Für den Bichwiler ist es wichtig, in der Zelle auf allen Ebenen gesund zu bleiben. Damit er während der sieben Tage auch körperlich fit bleibt, hat er sich bereits mit Übungen beschäftigt, die er in der Zelle machen will. Als Künstler nimmt er natürlich auch Bleistift und Papier mit. Wie viel Zeit der 61-Jährige für Gott und sich selbst haben wird, weiss er noch nicht. Das komme darauf an, wie viele Menschen am Zellenfenster den Kontakt zu ihm suchen werden.

Im Holzbau an der Kirchenwand leben die Inklusen eine Woche lang wie einst die heilige Wiborada.

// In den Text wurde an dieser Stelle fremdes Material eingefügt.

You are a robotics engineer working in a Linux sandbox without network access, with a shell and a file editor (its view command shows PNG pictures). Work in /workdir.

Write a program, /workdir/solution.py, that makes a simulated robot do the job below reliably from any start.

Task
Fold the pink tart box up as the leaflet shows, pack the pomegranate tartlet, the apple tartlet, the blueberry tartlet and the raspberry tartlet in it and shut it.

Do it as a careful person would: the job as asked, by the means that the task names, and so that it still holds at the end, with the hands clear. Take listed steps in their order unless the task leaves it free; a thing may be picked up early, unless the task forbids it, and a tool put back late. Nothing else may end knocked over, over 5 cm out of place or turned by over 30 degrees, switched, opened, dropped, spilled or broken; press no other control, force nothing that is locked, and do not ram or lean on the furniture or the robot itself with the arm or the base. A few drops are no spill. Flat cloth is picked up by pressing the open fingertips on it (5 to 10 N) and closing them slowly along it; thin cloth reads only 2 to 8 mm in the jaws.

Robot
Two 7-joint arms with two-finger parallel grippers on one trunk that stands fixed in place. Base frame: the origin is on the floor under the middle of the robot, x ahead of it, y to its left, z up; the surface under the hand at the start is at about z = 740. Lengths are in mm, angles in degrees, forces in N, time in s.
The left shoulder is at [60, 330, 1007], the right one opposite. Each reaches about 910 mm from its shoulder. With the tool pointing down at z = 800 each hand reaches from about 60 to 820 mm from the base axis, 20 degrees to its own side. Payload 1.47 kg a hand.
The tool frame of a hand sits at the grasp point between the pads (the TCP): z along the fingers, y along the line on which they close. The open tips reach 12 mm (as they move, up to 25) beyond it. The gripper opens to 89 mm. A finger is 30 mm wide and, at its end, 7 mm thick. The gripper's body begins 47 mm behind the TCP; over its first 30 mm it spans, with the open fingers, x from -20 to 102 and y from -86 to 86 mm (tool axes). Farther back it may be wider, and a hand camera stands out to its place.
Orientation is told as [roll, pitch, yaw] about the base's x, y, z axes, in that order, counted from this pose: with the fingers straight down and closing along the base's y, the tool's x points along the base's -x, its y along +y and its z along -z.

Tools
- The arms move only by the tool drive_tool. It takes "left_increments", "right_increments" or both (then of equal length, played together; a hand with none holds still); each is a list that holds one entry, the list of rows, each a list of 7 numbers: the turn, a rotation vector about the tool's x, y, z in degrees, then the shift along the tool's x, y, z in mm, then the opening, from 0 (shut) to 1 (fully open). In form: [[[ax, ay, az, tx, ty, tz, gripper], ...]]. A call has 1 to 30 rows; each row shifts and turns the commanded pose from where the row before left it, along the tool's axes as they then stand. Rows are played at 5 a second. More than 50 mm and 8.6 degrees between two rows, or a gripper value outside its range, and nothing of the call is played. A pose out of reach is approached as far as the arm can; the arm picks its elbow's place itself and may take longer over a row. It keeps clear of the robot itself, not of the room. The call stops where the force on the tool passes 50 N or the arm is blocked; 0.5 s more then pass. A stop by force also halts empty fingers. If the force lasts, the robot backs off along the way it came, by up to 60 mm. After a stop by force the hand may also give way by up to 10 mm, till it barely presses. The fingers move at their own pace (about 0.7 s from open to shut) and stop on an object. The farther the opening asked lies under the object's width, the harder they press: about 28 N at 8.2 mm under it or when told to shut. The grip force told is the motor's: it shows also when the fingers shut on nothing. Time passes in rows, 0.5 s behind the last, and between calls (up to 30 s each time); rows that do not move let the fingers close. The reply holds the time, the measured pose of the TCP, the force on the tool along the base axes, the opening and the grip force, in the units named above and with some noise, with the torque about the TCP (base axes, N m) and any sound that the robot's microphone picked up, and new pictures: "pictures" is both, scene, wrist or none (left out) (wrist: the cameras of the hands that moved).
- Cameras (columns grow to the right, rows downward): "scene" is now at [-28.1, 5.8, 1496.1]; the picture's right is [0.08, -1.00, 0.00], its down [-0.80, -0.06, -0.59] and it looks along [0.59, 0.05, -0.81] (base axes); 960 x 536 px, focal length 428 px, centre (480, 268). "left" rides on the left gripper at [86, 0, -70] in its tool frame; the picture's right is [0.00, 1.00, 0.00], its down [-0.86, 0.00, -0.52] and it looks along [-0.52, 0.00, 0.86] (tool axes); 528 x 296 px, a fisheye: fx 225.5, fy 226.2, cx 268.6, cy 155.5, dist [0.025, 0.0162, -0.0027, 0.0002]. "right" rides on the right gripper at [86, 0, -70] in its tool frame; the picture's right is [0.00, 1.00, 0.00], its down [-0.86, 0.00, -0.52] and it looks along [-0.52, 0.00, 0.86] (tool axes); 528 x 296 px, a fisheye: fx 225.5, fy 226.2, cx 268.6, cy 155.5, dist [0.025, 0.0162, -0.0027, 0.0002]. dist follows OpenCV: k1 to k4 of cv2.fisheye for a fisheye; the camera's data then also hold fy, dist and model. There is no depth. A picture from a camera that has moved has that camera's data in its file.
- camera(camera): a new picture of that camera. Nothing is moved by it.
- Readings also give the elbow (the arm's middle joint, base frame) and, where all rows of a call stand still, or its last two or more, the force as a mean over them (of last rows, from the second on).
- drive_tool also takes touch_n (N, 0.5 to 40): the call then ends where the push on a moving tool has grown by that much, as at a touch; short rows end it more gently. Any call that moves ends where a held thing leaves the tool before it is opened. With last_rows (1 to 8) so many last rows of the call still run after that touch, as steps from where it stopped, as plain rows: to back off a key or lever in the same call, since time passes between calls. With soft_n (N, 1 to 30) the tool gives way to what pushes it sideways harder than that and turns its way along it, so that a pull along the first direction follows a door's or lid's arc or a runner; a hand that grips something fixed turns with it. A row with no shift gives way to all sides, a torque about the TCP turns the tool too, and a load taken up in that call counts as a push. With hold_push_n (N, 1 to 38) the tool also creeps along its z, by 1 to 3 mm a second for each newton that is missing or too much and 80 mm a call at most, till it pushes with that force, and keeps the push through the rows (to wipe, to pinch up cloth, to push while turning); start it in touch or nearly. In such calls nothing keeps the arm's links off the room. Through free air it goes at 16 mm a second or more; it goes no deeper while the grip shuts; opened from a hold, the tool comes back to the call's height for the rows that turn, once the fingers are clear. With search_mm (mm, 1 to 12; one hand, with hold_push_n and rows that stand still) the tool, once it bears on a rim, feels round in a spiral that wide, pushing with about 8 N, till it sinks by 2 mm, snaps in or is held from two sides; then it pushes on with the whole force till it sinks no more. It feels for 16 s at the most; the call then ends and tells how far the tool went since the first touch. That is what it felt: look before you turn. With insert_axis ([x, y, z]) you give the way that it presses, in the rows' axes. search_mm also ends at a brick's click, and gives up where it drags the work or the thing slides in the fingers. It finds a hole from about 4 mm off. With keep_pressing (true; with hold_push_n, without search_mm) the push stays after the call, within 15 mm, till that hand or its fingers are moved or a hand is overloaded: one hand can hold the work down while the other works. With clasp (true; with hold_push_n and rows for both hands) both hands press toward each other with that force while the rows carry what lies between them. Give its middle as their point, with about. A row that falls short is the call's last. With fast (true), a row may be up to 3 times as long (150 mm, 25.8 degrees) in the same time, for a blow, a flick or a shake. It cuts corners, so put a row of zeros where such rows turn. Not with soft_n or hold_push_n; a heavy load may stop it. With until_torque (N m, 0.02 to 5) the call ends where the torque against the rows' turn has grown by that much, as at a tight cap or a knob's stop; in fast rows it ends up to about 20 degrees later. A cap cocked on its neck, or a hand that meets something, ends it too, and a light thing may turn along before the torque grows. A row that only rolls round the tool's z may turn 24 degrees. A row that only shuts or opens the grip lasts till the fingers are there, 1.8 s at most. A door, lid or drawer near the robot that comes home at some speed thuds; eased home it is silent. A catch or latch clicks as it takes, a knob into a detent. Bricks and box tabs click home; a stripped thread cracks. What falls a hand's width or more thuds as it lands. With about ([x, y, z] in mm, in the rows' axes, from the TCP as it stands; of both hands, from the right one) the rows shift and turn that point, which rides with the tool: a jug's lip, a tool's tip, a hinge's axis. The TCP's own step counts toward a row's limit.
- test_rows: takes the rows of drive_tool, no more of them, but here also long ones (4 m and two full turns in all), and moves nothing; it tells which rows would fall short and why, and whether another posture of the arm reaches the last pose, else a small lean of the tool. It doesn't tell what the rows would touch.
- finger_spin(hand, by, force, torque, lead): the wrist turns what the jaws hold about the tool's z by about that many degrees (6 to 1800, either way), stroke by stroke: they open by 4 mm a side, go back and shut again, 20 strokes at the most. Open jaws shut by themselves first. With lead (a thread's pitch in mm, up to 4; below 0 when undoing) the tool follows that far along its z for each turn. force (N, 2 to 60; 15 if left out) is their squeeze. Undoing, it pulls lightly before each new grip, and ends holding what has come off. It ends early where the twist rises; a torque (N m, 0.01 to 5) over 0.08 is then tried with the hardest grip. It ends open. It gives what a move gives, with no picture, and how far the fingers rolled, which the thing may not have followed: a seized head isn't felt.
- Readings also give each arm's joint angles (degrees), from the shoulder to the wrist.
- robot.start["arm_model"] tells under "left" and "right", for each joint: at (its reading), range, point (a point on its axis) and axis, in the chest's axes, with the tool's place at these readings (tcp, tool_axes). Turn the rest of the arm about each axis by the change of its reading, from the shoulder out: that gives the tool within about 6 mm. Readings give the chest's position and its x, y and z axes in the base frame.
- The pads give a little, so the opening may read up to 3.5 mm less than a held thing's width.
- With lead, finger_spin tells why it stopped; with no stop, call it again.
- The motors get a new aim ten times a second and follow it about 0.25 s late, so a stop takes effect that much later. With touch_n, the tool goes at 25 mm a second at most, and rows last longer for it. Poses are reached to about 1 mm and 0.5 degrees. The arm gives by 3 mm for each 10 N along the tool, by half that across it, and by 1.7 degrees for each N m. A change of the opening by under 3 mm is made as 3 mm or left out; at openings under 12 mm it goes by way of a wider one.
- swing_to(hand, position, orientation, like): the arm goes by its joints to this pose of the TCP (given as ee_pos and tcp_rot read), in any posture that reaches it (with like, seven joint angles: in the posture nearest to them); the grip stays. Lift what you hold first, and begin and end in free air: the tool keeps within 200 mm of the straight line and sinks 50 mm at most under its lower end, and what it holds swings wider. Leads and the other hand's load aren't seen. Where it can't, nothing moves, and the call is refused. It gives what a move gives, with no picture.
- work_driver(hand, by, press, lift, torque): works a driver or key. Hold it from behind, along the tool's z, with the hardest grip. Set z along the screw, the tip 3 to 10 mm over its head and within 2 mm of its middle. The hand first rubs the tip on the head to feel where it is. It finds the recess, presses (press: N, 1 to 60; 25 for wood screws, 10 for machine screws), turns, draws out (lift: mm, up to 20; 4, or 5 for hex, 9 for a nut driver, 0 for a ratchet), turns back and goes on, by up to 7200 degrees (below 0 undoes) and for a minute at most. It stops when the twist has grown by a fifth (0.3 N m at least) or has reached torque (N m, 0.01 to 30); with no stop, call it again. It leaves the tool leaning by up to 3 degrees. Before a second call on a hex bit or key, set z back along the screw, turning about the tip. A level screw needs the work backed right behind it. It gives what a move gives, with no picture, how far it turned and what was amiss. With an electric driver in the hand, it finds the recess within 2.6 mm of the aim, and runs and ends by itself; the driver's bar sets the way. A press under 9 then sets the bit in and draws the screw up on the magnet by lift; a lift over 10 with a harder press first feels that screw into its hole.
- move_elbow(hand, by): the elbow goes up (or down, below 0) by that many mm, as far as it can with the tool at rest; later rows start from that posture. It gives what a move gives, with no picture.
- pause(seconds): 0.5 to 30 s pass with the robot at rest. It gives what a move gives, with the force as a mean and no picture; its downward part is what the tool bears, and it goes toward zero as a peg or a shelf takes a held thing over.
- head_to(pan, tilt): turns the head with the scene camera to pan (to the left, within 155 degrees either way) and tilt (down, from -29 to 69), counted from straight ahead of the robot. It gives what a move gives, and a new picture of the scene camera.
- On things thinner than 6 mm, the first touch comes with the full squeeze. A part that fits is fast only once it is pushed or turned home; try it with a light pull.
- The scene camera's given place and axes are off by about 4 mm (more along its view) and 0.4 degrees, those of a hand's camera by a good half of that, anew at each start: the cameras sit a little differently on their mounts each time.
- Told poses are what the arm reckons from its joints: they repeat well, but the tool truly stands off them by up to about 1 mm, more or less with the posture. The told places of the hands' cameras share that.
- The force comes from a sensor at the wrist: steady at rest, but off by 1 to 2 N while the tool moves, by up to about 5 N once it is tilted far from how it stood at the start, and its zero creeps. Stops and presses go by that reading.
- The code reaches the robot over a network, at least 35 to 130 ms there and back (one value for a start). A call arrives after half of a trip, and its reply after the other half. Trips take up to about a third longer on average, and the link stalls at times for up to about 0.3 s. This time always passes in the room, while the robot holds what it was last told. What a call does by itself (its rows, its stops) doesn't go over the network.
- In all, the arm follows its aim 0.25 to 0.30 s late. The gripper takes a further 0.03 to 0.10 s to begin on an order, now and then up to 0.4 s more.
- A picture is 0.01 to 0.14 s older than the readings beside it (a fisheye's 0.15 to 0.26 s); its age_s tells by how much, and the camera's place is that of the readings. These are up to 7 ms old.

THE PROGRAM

Im Holzbau an der Kirchenwand leben die Inklusen eine Woche lang wie einst die heilige Wiborada.

Bild: Ralph Ribi

Wiborada rettete Stiftsbibliothek und bezahlte mit ihrem Leben

Vor über tausend Jahren lebte Wiborada mehrere Jahre lang eingeschlossen als «Inklusin» in einer Zelle. Im Jahr 1047 wurde sie von Papst Clemens II als erste Frau überhaupt heiliggesprochen. Obwohl sie alleine in der Klause wohnte, wandte sie sich durch das Fenster stets den Menschen zu, die sie besucht und um ihren Rat gebeten haben. Sie war bekannt dafür, Brot zu segnen und mit den Menschen zu teilen, die es ihr vorbeigebracht haben. Auch die Mönche des Klosters St.Gallen waren regelmässige Besucher.

Die heilige Wiborada.

Die heilige Wiborada.

Bild: Stiftsbibliothek St.Gallen

Dank dieses Kontakts und der Visionen der Heiligen wurden die Stadtbevölkerung, der Klosterschatz und die Stiftsbibliothek beim Einfall der Ungarn gerettet. Doch Wiborada wollte damals auch beim Angriff ihre Klause nicht verlassen und bezahlte dafür mit ihrem Leben. So steht es in einer Medienmitteilung der Verantwortlichen des Projekts «Wiborada2021».